Otherwise we might get errors for using anything added after ES5. See the
tsconfig docs for details.
Next, update your deno.json
to include "nodeModulesDir": "auto"
as
recommended in the
Deno docs.
Then, add an eslint.config.js
that provides the configuration for eslint
itself. Something like the following to get started:
import eslint from '@eslint/js';
import { defineConfig } from 'eslint/config';
import tseslint from 'typescript-eslint';
export default defineConfig(
eslint.configs.recommended,
tseslint.configs.recommendedTypeChecked,
{
languageOptions: {
parserOptions: {
projectService: {
allowDefaultProject: ["eslint.config.js"],
defaultProject: "tsconfig.json",
},
},
},
rules: {
'@typescript-eslint/no-floating-promises': 'error',
},
}
);
As mentioned before, no-floating-promises uses type information, so we have to set up our config to include that. See typed linting in the typescript-eslint docs for details.

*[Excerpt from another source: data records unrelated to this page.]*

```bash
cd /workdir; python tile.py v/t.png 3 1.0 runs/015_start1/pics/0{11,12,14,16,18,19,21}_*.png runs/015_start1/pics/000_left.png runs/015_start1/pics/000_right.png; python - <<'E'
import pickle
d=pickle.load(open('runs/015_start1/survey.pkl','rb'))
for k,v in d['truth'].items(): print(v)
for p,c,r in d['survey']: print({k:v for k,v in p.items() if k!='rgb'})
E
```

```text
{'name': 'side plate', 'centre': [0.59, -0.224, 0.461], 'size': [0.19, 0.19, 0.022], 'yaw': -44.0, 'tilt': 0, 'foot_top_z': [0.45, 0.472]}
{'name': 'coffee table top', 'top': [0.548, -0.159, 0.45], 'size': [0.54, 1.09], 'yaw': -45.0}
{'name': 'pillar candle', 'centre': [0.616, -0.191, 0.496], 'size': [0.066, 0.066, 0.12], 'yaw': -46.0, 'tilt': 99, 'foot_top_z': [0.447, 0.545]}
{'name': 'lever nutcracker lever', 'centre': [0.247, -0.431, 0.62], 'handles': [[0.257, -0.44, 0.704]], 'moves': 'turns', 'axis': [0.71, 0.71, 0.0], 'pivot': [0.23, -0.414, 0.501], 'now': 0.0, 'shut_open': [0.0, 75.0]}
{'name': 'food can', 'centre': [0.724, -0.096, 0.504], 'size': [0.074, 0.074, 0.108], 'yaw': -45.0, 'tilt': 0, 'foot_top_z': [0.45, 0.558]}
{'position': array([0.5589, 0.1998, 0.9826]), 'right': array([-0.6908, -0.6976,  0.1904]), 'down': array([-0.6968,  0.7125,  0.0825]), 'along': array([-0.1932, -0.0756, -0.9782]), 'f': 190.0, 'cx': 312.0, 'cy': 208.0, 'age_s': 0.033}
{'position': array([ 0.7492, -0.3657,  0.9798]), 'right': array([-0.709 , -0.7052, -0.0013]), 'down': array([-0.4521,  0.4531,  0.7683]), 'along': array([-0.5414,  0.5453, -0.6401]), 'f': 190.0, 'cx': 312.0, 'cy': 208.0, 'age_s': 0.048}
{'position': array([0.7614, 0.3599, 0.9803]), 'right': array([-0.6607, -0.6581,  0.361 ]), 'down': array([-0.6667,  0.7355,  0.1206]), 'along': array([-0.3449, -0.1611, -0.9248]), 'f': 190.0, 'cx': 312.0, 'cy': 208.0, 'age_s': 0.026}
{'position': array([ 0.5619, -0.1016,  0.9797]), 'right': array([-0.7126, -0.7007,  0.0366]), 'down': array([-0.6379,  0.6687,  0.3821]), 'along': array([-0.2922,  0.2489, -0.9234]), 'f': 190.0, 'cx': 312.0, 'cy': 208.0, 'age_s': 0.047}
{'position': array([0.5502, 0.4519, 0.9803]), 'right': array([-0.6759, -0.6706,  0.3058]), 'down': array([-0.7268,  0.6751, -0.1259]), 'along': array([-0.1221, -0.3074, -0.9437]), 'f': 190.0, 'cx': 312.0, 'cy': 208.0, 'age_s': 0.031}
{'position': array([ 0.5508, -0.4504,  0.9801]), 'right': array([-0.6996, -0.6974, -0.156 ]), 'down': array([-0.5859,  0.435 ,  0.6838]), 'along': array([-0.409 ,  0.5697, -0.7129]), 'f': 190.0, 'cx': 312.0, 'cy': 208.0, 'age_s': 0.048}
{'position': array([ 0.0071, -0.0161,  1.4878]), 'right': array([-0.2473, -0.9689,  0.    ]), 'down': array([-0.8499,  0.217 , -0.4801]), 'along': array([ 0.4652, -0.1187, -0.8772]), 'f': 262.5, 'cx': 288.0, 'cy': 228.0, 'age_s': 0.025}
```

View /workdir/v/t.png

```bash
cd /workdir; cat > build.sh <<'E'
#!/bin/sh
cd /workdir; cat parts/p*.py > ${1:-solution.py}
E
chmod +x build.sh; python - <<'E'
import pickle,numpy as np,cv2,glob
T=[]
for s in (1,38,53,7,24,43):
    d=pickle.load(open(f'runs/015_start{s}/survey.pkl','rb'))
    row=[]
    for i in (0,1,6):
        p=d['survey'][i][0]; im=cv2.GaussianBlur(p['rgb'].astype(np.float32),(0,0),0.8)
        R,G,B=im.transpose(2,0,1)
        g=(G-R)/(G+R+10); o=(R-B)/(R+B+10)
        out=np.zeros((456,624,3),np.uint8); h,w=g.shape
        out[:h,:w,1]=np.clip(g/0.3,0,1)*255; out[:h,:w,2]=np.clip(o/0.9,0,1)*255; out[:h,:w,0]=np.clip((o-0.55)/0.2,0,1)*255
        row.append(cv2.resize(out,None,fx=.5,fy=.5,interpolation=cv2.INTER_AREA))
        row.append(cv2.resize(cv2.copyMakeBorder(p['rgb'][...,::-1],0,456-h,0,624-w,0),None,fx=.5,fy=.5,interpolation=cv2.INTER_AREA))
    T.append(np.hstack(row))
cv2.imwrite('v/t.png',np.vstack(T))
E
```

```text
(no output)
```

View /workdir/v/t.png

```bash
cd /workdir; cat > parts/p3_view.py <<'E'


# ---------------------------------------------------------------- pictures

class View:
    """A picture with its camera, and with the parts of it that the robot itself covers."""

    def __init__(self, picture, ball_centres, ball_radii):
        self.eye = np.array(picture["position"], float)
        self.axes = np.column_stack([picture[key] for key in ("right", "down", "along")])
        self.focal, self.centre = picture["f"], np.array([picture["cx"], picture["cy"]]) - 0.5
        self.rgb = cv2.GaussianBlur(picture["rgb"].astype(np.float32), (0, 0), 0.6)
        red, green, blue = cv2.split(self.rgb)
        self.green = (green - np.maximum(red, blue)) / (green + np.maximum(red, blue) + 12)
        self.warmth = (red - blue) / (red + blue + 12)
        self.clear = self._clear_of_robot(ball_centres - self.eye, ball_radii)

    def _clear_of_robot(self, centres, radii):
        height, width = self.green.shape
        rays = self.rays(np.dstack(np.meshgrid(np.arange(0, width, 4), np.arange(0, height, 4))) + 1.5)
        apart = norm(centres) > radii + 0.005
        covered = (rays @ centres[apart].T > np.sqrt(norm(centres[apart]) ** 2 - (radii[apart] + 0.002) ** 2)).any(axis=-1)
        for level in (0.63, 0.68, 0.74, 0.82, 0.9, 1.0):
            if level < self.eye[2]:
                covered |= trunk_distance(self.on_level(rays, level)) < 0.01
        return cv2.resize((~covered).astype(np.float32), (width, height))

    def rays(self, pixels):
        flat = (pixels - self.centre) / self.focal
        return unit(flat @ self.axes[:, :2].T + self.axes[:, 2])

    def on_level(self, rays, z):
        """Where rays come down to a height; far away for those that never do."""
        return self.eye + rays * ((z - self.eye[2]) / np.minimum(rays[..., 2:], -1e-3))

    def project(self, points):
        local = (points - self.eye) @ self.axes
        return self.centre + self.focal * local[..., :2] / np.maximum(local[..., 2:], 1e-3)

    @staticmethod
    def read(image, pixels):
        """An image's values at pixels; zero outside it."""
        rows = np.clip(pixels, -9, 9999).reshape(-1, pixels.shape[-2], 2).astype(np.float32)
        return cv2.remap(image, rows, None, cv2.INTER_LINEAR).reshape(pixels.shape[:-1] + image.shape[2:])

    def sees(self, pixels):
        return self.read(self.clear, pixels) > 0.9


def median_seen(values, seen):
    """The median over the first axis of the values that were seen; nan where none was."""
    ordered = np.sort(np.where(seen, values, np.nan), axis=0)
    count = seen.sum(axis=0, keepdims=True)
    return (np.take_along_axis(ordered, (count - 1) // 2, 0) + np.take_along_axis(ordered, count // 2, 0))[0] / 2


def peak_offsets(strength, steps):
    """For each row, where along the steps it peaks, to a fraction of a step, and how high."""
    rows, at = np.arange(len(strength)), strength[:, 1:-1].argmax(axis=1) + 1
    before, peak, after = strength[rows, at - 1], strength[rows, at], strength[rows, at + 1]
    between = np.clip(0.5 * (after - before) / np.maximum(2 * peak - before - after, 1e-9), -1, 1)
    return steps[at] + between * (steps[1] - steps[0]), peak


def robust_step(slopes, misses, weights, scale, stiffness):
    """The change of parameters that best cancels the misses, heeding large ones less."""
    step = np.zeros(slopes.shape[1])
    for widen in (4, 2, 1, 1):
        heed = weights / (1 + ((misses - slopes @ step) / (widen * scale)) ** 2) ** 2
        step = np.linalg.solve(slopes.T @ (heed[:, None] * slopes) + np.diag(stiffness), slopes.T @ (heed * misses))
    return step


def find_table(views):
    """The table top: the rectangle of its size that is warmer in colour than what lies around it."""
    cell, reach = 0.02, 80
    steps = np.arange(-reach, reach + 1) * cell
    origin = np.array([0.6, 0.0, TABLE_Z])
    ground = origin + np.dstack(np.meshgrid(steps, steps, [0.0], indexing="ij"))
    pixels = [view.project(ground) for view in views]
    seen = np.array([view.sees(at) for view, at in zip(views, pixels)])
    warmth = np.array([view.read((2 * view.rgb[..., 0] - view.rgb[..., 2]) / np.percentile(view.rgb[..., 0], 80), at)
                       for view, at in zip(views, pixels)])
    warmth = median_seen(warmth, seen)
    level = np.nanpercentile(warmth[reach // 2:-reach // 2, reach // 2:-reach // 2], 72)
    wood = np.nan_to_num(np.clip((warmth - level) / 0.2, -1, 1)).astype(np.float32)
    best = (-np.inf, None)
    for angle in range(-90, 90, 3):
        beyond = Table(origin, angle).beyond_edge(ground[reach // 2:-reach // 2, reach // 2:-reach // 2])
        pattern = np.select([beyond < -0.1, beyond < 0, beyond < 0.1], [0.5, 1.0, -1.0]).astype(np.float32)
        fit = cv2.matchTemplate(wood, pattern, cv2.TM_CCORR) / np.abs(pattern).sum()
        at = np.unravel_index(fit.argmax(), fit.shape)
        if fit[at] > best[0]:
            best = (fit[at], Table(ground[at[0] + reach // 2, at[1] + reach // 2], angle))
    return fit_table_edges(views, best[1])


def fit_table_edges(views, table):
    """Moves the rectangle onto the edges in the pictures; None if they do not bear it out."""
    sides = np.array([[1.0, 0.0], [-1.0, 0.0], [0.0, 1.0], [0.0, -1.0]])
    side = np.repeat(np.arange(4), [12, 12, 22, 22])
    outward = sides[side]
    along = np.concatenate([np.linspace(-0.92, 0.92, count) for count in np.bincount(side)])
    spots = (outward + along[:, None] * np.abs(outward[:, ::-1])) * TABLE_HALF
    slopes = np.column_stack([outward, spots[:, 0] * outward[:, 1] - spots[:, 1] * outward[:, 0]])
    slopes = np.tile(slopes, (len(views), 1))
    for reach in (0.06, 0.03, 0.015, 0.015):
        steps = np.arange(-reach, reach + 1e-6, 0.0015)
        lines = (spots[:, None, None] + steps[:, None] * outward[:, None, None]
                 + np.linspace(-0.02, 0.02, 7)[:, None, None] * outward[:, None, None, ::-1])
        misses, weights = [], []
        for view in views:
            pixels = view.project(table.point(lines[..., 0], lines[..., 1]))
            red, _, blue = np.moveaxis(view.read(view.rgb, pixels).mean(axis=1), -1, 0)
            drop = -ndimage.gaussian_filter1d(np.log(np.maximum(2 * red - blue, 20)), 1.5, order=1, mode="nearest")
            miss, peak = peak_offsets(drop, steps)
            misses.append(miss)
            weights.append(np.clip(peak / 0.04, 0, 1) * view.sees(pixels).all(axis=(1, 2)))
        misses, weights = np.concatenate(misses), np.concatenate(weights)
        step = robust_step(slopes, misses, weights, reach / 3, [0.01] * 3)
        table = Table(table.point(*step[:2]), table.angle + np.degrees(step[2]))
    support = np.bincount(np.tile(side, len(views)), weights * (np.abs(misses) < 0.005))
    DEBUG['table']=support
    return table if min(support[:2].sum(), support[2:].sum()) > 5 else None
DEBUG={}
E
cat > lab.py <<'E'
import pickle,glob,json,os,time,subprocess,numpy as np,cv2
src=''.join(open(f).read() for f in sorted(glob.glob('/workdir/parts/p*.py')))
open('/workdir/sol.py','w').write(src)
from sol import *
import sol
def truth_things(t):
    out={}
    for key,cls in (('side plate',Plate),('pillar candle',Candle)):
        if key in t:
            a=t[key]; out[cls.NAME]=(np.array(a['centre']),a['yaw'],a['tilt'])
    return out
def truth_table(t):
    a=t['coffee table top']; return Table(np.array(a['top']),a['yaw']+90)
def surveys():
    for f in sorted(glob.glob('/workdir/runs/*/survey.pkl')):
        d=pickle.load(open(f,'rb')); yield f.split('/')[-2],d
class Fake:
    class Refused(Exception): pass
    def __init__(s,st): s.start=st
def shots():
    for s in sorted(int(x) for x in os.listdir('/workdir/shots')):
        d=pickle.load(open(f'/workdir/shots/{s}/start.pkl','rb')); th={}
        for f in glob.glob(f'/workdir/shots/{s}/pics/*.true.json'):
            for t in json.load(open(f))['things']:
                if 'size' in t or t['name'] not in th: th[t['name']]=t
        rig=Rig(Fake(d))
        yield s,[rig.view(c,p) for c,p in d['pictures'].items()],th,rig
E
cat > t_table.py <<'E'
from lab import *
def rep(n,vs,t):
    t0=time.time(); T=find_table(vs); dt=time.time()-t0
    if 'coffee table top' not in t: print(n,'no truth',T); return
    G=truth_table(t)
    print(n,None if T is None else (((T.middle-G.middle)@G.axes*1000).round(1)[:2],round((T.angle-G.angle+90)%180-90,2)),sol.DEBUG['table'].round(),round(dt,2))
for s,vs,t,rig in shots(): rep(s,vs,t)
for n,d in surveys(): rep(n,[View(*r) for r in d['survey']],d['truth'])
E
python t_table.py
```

Finally, in VS Code, install the ESLint extension and you should start seeing some errors!
Unfortunately, that will include a few no-unsafe-call and
no-unsafe-member-access errors because of our use of the Deno global. While it
would be ideal if we could just add deno.ns
to the libraries in our compiler
options above, it is not an accepted value there (vscode_deno
issue 326). (╯°□°)╯︵ ┻━┻
To get around that, we can add a declaration file (typically suffixed with
.d.ts
) to our codebase that provides the type information for stuff from the
core Deno library. For example:
declare namespace Deno {
function readTextFile(path: string): Promise<string>;
function writeTextFile(path: string, data: string): Promise<string>;
}
And there we go. Not an ideal last step, but voilà. We now have warnings in VS Code for TS code served by the Deno runtime for floating promises. ┬─┬ノ(º_ºノ)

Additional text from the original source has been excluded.